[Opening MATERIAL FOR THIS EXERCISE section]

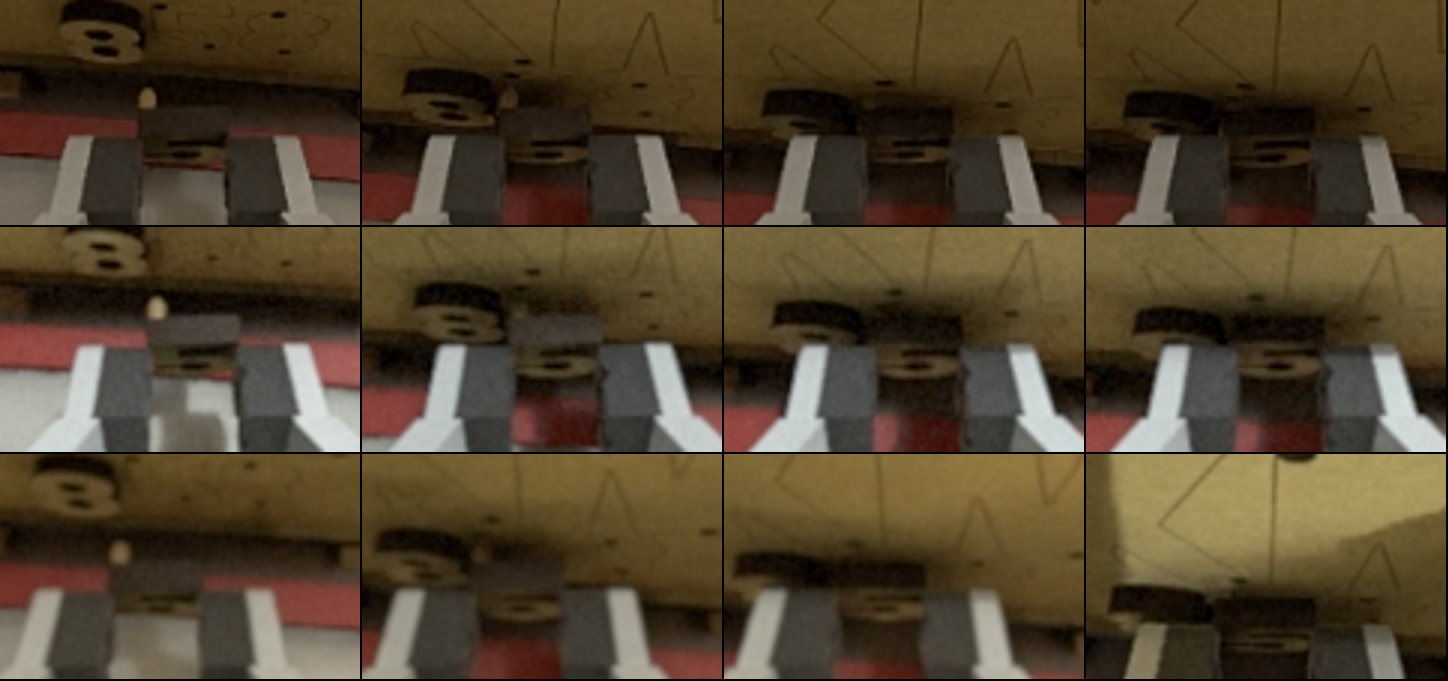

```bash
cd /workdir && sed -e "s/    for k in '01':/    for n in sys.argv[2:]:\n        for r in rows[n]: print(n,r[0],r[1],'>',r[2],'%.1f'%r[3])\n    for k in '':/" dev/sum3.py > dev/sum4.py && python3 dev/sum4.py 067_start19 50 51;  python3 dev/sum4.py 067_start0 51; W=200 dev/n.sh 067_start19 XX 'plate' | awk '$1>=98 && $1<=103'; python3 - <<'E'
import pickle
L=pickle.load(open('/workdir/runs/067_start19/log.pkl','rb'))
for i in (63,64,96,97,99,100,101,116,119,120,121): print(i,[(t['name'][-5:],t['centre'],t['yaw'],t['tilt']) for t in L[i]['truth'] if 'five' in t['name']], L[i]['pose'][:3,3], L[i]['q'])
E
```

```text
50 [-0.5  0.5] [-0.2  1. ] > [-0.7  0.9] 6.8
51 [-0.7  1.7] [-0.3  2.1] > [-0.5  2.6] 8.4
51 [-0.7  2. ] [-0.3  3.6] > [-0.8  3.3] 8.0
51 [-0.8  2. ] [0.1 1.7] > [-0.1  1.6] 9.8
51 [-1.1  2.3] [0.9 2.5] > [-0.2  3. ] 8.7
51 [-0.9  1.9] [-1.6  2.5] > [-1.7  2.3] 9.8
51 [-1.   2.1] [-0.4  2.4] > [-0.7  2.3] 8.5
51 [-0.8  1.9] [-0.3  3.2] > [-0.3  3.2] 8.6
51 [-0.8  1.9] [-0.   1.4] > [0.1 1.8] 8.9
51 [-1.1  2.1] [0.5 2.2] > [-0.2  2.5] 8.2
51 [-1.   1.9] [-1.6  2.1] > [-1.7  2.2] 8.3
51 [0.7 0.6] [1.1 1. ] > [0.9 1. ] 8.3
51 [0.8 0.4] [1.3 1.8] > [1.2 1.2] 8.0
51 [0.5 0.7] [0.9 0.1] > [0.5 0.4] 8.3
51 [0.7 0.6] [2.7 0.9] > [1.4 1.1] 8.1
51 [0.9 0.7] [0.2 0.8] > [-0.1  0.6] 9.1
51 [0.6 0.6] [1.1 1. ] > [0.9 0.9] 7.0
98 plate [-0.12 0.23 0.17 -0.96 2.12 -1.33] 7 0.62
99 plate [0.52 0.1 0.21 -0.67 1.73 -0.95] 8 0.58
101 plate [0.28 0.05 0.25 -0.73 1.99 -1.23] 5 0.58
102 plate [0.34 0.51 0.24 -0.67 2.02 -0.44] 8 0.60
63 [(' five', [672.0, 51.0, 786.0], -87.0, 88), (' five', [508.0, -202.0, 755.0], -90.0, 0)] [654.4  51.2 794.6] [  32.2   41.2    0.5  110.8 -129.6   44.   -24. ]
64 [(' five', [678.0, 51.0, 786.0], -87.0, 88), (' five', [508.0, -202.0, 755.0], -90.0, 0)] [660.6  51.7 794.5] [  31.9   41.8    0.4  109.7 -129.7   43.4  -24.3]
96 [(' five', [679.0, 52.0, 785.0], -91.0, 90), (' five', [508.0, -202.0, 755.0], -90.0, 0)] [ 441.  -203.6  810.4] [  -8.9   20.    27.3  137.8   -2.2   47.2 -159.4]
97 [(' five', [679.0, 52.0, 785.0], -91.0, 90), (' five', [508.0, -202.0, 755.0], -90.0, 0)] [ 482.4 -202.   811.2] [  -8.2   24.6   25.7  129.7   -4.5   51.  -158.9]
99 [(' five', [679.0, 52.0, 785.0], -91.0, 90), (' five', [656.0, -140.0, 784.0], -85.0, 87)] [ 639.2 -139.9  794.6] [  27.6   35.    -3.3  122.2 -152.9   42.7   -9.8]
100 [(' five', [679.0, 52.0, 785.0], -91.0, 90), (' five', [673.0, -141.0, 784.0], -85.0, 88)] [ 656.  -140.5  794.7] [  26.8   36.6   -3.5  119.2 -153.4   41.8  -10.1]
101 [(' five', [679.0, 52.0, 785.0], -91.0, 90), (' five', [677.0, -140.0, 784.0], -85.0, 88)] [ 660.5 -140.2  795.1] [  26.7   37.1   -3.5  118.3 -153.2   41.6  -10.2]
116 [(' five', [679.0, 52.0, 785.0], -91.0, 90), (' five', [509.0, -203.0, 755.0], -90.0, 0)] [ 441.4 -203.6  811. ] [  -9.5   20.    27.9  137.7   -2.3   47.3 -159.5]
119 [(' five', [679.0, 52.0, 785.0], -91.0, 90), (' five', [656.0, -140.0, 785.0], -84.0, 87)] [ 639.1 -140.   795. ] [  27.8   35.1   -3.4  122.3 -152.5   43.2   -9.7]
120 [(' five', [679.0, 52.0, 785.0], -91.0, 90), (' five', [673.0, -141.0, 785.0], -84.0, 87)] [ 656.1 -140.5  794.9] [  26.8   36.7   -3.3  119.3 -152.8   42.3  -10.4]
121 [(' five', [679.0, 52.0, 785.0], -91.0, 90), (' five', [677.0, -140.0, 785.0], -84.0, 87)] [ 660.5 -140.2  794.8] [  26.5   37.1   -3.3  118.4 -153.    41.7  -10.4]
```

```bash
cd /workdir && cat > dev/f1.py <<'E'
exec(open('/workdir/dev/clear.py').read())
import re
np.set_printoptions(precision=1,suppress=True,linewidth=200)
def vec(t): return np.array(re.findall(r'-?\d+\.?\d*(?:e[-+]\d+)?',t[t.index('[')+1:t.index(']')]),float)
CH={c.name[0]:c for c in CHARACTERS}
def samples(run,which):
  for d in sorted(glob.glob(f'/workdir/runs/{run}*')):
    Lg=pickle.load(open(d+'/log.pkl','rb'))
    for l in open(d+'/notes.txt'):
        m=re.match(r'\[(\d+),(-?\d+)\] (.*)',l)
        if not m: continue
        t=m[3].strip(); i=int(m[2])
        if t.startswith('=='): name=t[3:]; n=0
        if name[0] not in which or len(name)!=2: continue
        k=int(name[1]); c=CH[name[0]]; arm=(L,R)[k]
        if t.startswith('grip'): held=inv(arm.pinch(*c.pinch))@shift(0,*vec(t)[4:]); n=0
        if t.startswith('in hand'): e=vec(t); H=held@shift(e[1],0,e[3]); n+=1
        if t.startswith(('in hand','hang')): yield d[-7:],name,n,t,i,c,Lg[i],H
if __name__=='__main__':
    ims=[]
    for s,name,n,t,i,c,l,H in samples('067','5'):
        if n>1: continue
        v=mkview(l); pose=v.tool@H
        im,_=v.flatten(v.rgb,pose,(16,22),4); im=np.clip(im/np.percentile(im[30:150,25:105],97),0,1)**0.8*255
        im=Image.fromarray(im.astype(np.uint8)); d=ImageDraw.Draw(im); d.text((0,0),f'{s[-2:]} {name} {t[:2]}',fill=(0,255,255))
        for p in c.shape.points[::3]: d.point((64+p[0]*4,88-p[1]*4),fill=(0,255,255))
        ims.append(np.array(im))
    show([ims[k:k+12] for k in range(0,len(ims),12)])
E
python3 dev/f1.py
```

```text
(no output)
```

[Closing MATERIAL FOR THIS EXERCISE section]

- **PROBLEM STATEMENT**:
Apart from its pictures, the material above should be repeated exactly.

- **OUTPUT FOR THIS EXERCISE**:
```bash
cd /workdir && sed -e "s/    for k in '01':/    for n in sys.argv[2:]:\n        for r in rows[n]: print(n,r[0],r[1],'>',r[2],'%.1f'%r[3])\n    for k in '':/" dev/sum3.py > dev/sum4.py && python3 dev/sum4.py 067_start19 50 51;  python3 dev/sum4.py 067_start0 51; W=200 dev/n.sh 067_start19 XX 'plate' | awk '$1>=98 && $1<=103'; python3 - <<'E'
import pickle
L=pickle.load(open('/workdir/runs/067_start19/log.pkl','rb'))
for i in (63,64,96,97,99,100,101,116,119,120,121): print(i,[(t['name'][-5:],t['centre'],t['yaw'],t['tilt']) for t in L[i]['truth'] if 'five' in t['name']], L[i]['pose'][:3,3], L[i]['q'])
E
```

```text
50 [-0.5  0.5] [-0.2  1. ] > [-0.7  0.9] 6.8
51 [-0.7  1.7] [-0.3  2.1] > [-0.5  2.6] 8.4
51 [-0.7  2. ] [-0.3  3.6] > [-0.8  3.3] 8.0
51 [-0.8  2. ] [0.1 1.7] > [-0.1  1.6] 9.8
51 [-1.1  2.3] [0.9 2.5] > [-0.2  3. ] 8.7
51 [-0.9  1.9] [-1.6  2.5] > [-1.7  2.3] 9.8
51 [-1.   2.1] [-0.4  2.4] > [-0.7  2.3] 8.5
51 [-0.8  1.9] [-0.3  3.2] > [-0.3  3.2] 8.6
51 [-0.8  1.9] [-0.   1.4] > [0.1 1.8] 8.9
51 [-1.1  2.1] [0.5 2.2] > [-0.2  2.5] 8.2
51 [-1.   1.9] [-1.6  2.1] > [-1.7  2.2] 8.3
51 [0.7 0.6] [1.1 1. ] > [0.9 1. ] 8.3
51 [0.8 0.4] [1.3 1.8] > [1.2 1.2] 8.0
51 [0.5 0.7] [0.9 0.1] > [0.5 0.4] 8.3
51 [0.7 0.6] [2.7 0.9] > [1.4 1.1] 8.1
51 [0.9 0.7] [0.2 0.8] > [-0.1  0.6] 9.1
51 [0.6 0.6] [1.1 1. ] > [0.9 0.9] 7.0
98 plate [-0.12 0.23 0.17 -0.96 2.12 -1.33] 7 0.62
99 plate [0.52 0.1 0.21 -0.67 1.73 -0.95] 8 0.58
101 plate [0.28 0.05 0.25 -0.73 1.99 -1.23] 5 0.58
102 plate [0.34 0.51 0.24 -0.67 2.02 -0.44] 8 0.60
63 [(' five', [672.0, 51.0, 786.0], -87.0, 88), (' five', [508.0, -202.0, 755.0], -90.0, 0)] [654.4  51.2 794.6] [  32.2   41.2    0.5  110.8 -129.6   44.   -24. ]
64 [(' five', [678.0, 51.0, 786.0], -87.0, 88), (' five', [508.0, -202.0, 755.0], -90.0, 0)] [660.6  51.7 794.5] [  31.9   41.8    0.4  109.7 -129.7   43.4  -24.3]
96 [(' five', [679.0, 52.0, 785.0], -91.0, 90), (' five', [508.0, -202.0, 755.0], -90.0, 0)] [ 441.  -203.6  810.4] [  -8.9   20.    27.3  137.8   -2.2   47.2 -159.4]
97 [(' five', [679.0, 52.0, 785.0], -91.0, 90), (' five', [508.0, -202.0, 755.0], -90.0, 0)] [ 482.4 -202.   811.2] [  -8.2   24.6   25.7  129.7   -4.5   51.  -158.9]
99 [(' five', [679.0, 52.0, 785.0], -91.0, 90), (' five', [656.0, -140.0, 784.0], -85.0, 87)] [ 639.2 -139.9  794.6] [  27.6   35.    -3.3  122.2 -152.9   42.7   -9.8]
100 [(' five', [679.0, 52.0, 785.0], -91.0, 90), (' five', [673.0, -141.0, 784.0], -85.0, 88)] [ 656.  -140.5  794.7] [  26.8   36.6   -3.5  119.2 -153.4   41.8  -10.1]
101 [(' five', [679.0, 52.0, 785.0], -91.0, 90), (' five', [677.0, -140.0, 784.0], -85.0, 88)] [ 660.5 -140.2  795.1] [  26.7   37.1   -3.5  118.3 -153.2   41.6  -10.2]
116 [(' five', [679.0, 52.0, 785.0], -91.0, 90), (' five', [509.0, -203.0, 755.0], -90.0, 0)] [ 441.4 -203.6  811. ] [  -9.5   20.    27.9  137.7   -2.3   47.3 -159.5]
119 [(' five', [679.0, 52.0, 785.0], -91.0, 90), (' five', [656.0, -140.0, 785.0], -84.0, 87)] [ 639.1 -140.   795. ] [  27.8   35.1   -3.4  122.3 -152.5   43.2   -9.7]
120 [(' five', [679.0, 52.0, 785.0], -91.0, 90), (' five', [673.0, -141.0, 785.0], -84.0, 87)] [ 656.1 -140.5  794.9] [  26.8   36.7   -3.3  119.3 -152.8   42.3  -10.4]
121 [(' five', [679.0, 52.0, 785.0], -91.0, 90), (' five', [677.0, -140.0, 785.0], -84.0, 87)] [ 660.5 -140.2  794.8] [  26.5   37.1   -3.3  118.4 -153.    41.7  -10.4]
```

```bash
cd /workdir && cat > dev/f1.py <<'E'
exec(open('/workdir/dev/clear.py').read())
import re
np.set_printoptions(precision=1,suppress=True,linewidth=200)
def vec(t): return np.array(re.findall(r'-?\d+\.?\d*(?:e[-+]\d+)?',t[t.index('[')+1:t.index(']')]),float)
CH={c.name[0]:c for c in CHARACTERS}
def samples(run,which):
  for d in sorted(glob.glob(f'/workdir/runs/{run}*')):
    Lg=pickle.load(open(d+'/log.pkl','rb'))
    for l in open(d+'/notes.txt'):
        m=re.match(r'\[(\d+),(-?\d+)\] (.*)',l)
        if not m: continue
        t=m[3].strip(); i=int(m[2])
        if t.startswith('=='): name=t[3:]; n=0
        if name[0] not in which or len(name)!=2: continue
        k=int(name[1]); c=CH[name[0]]; arm=(L,R)[k]
        if t.startswith('grip'): held=inv(arm.pinch(*c.pinch))@shift(0,*vec(t)[4:]); n=0
        if t.startswith('in hand'): e=vec(t); H=held@shift(e[1],0,e[3]); n+=1
        if t.startswith(('in hand','hang')): yield d[-7:],name,n,t,i,c,Lg[i],H
if __name__=='__main__':
    ims=[]
    for s,name,n,t,i,c,l,H in samples('067','5'):
        if n>1: continue
        v=mkview(l); pose=v.tool@H
        im,_=v.flatten(v.rgb,pose,(16,22),4); im=np.clip(im/np.percentile(im[30:150,25:105],97),0,1)**0.8*255
        im=Image.fromarray(im.astype(np.uint8)); d=ImageDraw.Draw(im); d.text((0,0),f'{s[-2:]} {name} {t[:2]}',fill=(0,255,255))
        for p in c.shape.points[::3]: d.point((64+p[0]*4,88-p[1]*4),fill=(0,255,255))
        ims.append(np.array(im))
    show([ims[k:k+12] for k in range(0,len(ims),12)])
E
python3 dev/f1.py
```

```text
(no output)
```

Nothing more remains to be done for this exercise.